Mandar refazer a casa, erguer novos muros, refazer a estrada ou plantar aciprestes não era para o empresário uma dificuldade de maior. Fazer vinho de classe, era. Se tivesse comprado um shopping no Douro, “teria ido à procura de Belmiro de Azevedo ou de Alexandre Soares dos Santos”, como se tratava de uma quinta, sentiu-se impelido a ir ao encontro de Dirk Niepoort. Na carteira levava-lhe um projecto. A quinta seria rebaptizada com o nome de Maria Izabel (“com ‘z’, que tem mais impacte”), a parte da viticultura seria entregue à supervisão do consagrado Nuno Magalhães, Gabriela Canossa seria a enóloga residente e Dirk tinha mãos livres para desenvolver ali um projecto de autor. Dirk confessa que chegou a pensar que fazer um vinho para um patrão, pensado para o “mercado” (um palavrão que Dirk detesta) talvez lhe fizesse bem. Gabriela Canossa lembra-se desses primeiros contactos e de lhe dizer: “Vais fazer o que te apetecer”.

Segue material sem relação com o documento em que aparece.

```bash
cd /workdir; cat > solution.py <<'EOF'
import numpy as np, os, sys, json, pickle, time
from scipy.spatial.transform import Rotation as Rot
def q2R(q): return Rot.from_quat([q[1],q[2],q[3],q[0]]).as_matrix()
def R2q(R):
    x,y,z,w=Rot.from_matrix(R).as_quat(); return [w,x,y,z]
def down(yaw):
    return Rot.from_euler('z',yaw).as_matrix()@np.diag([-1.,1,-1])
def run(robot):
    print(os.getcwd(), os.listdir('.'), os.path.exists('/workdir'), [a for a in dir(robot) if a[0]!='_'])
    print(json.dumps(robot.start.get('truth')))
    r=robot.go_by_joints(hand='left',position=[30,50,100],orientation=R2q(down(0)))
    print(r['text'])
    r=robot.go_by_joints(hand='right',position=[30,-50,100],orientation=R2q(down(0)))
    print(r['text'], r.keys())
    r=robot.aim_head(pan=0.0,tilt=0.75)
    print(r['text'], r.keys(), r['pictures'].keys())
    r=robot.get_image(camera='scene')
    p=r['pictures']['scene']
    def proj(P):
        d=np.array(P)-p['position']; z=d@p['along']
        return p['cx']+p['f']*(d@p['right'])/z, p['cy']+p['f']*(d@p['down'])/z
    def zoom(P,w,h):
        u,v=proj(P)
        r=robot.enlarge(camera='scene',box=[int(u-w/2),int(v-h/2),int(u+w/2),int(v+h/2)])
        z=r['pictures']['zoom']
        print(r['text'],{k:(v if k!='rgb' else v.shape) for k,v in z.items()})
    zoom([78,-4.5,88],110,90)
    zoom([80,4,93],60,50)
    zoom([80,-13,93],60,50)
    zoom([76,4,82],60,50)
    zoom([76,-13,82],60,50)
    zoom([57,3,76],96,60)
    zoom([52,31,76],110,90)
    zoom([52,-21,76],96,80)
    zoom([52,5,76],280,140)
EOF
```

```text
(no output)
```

Nesta atitude de Paes Mendonça há algo de estranho e inusitado. Não sendo ele um homem do vinho mas um empresário que aposta no vinho por impulso, seria de esperar que fosse à procura de um enólogo consensual, que fizesse vinhos bons mas padronizados, redondos e conformados. Dirk é o oposto desse registo. Para ele, o vinho é uma interpretação pessoal de um lugar (um terroir) que tem como suportes a frescura, a elegância e a aptidão para a mesa. “Nunca fiz nada para ninguém (para o mercado, para os portugueses, os brasileiros ou os asiáticos). Fazemos o que fazemos o melhor possível e depois explicamos isso às pessoas”, nota Dirk. Curiosamente, era esse lado distintivo, quase rebelde, que Pais Mendonça mais procuarava. “O Dirk faz coisas diferenciadas e eu acho que o vinho tem de ter a cara do pai”, justifica.

Havia, assim, sintonia de princípios, mas o empresário e o enólogo precisavam de acertar detalhes da sua relação. Dirk é um enólogo de agenda cheia – para lá de fazer os vinhos da sua casa e de os vender em intermináveis viagens mundo fora, dedicou-se nos últimos anos a explorar o potencial da Bairrada e do Dão. Para aceitar o repto precisava da cumplicidade de Gabriela Canossa e de empatia com Paes Mendonça. “Fui ter com ele ao Recife, passei com ele uns dias e fiquei a gostar dele”, conta Dirk. Porquê? “Ele é um grande psicólogo, sabe como chegar ao sucesso pela sensibilidade, respeito e abertura para com as pessoas à sua volta”, nota o enólogo. Pais Mendonça olha embevecido para Dirk, passa-lhe a mão no braço e fica-se facilmente a perceber que entre o empresário tradicional e o enólogo vagamente libertário há de facto sintonia.

Começa então o trabalho conjunto. Dirk não participa na primeira vindima, a de 2012, embora tenha sido o responsável pelos lotes finais do tinto que está prestes a chegar ao mercado. Como é dono de uma quinta que não fica longe dali, a Quinta de Nápoles, sabe quais são as vantagens de dispor de vinhas voltadas para Norte, que conseguem resguardar-se mais da inclemência do sol no Douro e produzir vinhos mais finos e elegantes. Nos trabalhos de replantação das vinhas que entretanto foram feitos, Gabriela Canossa pôde dar lastro ao projecto diferenciador que Paes Mendonça criou e em vez da trilogia habitual das castas durienses (Touriga Franca, Touriga Nacional e Tinta Roriz) plantou na propriedade 16 variedades diferentes, algumas das quais quase esquecidas no Douro moderno, como a Touriga Fêmea.